Estoy convencido de que los mucolíticos y los antibióticos producen en mi,
nada dado a los remedios alopáticos, efectos parecidos a los de las drogas
sicodélicas.
Cuando por teléfono me aclaran que no se hablará de Freud, sino de la
CRISIS, estoy a punto de preguntar
¿cómo se enteraron de que estaba pasando por una?
Antes de que pueda decirlo, mi interlocutor, un auténtico, definitivo
Salvador, me aclara que no se trata de ninguna CRISIS personal, sino de esa
otra menos individual, global, más socializada.
La misma que, temible y temida, ha perdido en poco tiempo su nombre
genérico, para convertirse en una presencia ambigua, fantasmal, eufemística:
“LA QUE NOS ESTÁ CAYENDO”.
Un accidente ajeno a nosotros, un tornado o un tsunami; la corroboración
fáctica de que merecemos algún castigo por habernos excedido en nuestras apetencias
y placeres.
De que a los años de holgada bienaventuranza siempre se suceden los de
castigo kármico.
Es la misma crisis que produce cierto placer morboso en algunos porteños,
que, experimentados supervivientes de varias crisis continuadas,
entre comprensivos, solidarios y satisfechos, suelen preguntar:
-¿Es verdad que en España las cosas están TAN mal?
Soy varias veces inmigrado; he pasado por dictaduras, golpes de estado, democracias
y seudo-democracias, transiciones, despidos y persecuciones varias. ¿Qué podría
contestarles?
Aquí y ahora, enfrentado nuevamente a la CRISIS, casi obligado a hablar de
ella, todavía con el alma en tránsito y los pies en el aire, recurro a palabras
ajenas, “wikipédicas”, para intentar definirla:
“Se llama Crisis a una coyuntura de cambios en cualquier aspecto de una
realidad organizada pero inestable, sujeta a evolución; especialmente, la crisis de una estructura.
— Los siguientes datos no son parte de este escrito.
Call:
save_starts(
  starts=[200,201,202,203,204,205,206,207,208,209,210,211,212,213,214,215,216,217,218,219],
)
Los cambios críticos, aunque previsibles, tienen siempre algún
grado de incertidumbre en cuanto a su reversibilidad o grado de profundidad, pues si no serían
meras reacciones automáticas, como las físico-químicas.
Las crisis pueden designar un cambio traumático en la vida o salud de una persona o una situación social inestable y peligrosa en lo
político, económico, militar... También designan hechos medioambientales de
gran escala, especialmente aquellos que implican un cambio abrupto.
Si estos cambios son profundos, súbitos y violentos, y sobre todo
acarrean consecuencias trascendentales, exceden los límites de una crisis y se pueden denominar revolución.”
La diferencia más notable entre una y otra, digo yo, es que la primera, la
crisis, parece no tener salida, nos hunde en la autocompasión, mientras que la segunda,
la revolucionaria, (a pesar del dudoso crédito otorgado en su tiempo por Jacques
Lacan, que nos empuja a asociarla con las concéntricas revoluciones de un vinilo)
suele llegar cargada de esperanzas.
Jorge Luis Borges,
escéptico contumaz, describió a un personaje histórico de la literatura,
diciendo:
“Le tocó vivir una época muy difícil, especialmente crítica... Como a todos
los hombres.”
Si desechamos cualquier posibilidad de cambio profundo,
revolucionario, si optamos por el no menos radical escepticismo borgiano,
deberíamos respirar profundo y hacernos con un ejemplar de
CRUNCH (onomatopeya devoradora, libremente traducida en algunos países como CRISIS),
un juego de mesa editado en el año 2009 por la empresa británica TerrorBull
Games.
En este juego, emparentado con el antiguo
Monopoly, los participantes deben ponerse en el papel de Consejero Delegado
de un «Banco Global» y, como tal, guiar a sus respectivas entidades en tiempos
turbulentos, malversando fondos y recompensándose a ellos mismos con primas
monstruosas, tratando de evitar, al mismo tiempo, la bancarrota total de sus
respectivas empresas.
DANTE BERTINI
CENTRO SANTA MÓNICA
BARCELONA, JUNIO DE 2013.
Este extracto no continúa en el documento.